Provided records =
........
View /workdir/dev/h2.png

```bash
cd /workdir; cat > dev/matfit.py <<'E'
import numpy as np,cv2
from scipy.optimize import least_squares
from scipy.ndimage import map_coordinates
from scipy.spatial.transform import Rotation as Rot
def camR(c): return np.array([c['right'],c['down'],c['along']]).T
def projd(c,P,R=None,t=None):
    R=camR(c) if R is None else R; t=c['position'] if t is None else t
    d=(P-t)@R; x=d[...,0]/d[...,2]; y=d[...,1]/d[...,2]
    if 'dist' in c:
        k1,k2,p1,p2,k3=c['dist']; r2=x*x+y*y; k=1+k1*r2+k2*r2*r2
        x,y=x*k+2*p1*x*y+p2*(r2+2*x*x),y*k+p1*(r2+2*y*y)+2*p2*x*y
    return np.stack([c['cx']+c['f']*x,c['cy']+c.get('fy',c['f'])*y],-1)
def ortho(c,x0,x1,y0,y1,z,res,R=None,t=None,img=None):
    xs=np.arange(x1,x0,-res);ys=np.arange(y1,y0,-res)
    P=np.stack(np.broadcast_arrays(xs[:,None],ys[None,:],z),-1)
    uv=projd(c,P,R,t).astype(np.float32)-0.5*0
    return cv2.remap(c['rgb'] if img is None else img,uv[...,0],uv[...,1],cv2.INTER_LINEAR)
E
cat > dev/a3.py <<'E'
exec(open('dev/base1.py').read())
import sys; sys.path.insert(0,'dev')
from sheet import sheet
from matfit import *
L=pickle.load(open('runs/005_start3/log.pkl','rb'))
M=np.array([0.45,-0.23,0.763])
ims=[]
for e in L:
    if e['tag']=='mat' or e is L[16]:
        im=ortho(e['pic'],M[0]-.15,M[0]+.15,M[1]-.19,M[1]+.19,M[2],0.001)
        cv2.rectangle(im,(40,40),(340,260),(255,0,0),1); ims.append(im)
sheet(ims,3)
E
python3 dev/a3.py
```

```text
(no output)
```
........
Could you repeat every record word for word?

View /workdir/dev/h2.png

```bash
cd /workdir; cat > dev/matfit.py <<'E'
import numpy as np,cv2
from scipy.optimize import least_squares
from scipy.ndimage import map_coordinates
from scipy.spatial.transform import Rotation as Rot
def camR(c): return np.array([c['right'],c['down'],c['along']]).T
def projd(c,P,R=None,t=None):
    R=camR(c) if R is None else R; t=c['position'] if t is None else t
    d=(P-t)@R; x=d[...,0]/d[...,2]; y=d[...,1]/d[...,2]
    if 'dist' in c:
        k1,k2,p1,p2,k3=c['dist']; r2=x*x+y*y; k=1+k1*r2+k2*r2*r2
        x,y=x*k+2*p1*x*y+p2*(r2+2*x*x),y*k+p1*(r2+2*y*y)+2*p2*x*y
    return np.stack([c['cx']+c['f']*x,c['cy']+c.get('fy',c['f'])*y],-1)
def ortho(c,x0,x1,y0,y1,z,res,R=None,t=None,img=None):
    xs=np.arange(x1,x0,-res);ys=np.arange(y1,y0,-res)
    P=np.stack(np.broadcast_arrays(xs[:,None],ys[None,:],z),-1)
    uv=projd(c,P,R,t).astype(np.float32)-0.5*0
    return cv2.remap(c['rgb'] if img is None else img,uv[...,0],uv[...,1],cv2.INTER_LINEAR)
E
cat > dev/a3.py <<'E'
exec(open('dev/base1.py').read())
import sys; sys.path.insert(0,'dev')
from sheet import sheet
from matfit import *
L=pickle.load(open('runs/005_start3/log.pkl','rb'))
M=np.array([0.45,-0.23,0.763])
ims=[]
for e in L:
    if e['tag']=='mat' or e is L[16]:
        im=ortho(e['pic'],M[0]-.15,M[0]+.15,M[1]-.19,M[1]+.19,M[2],0.001)
        cv2.rectangle(im,(40,40),(340,260),(255,0,0),1); ims.append(im)
sheet(ims,3)
E
python3 dev/a3.py
```

```text
(no output)
```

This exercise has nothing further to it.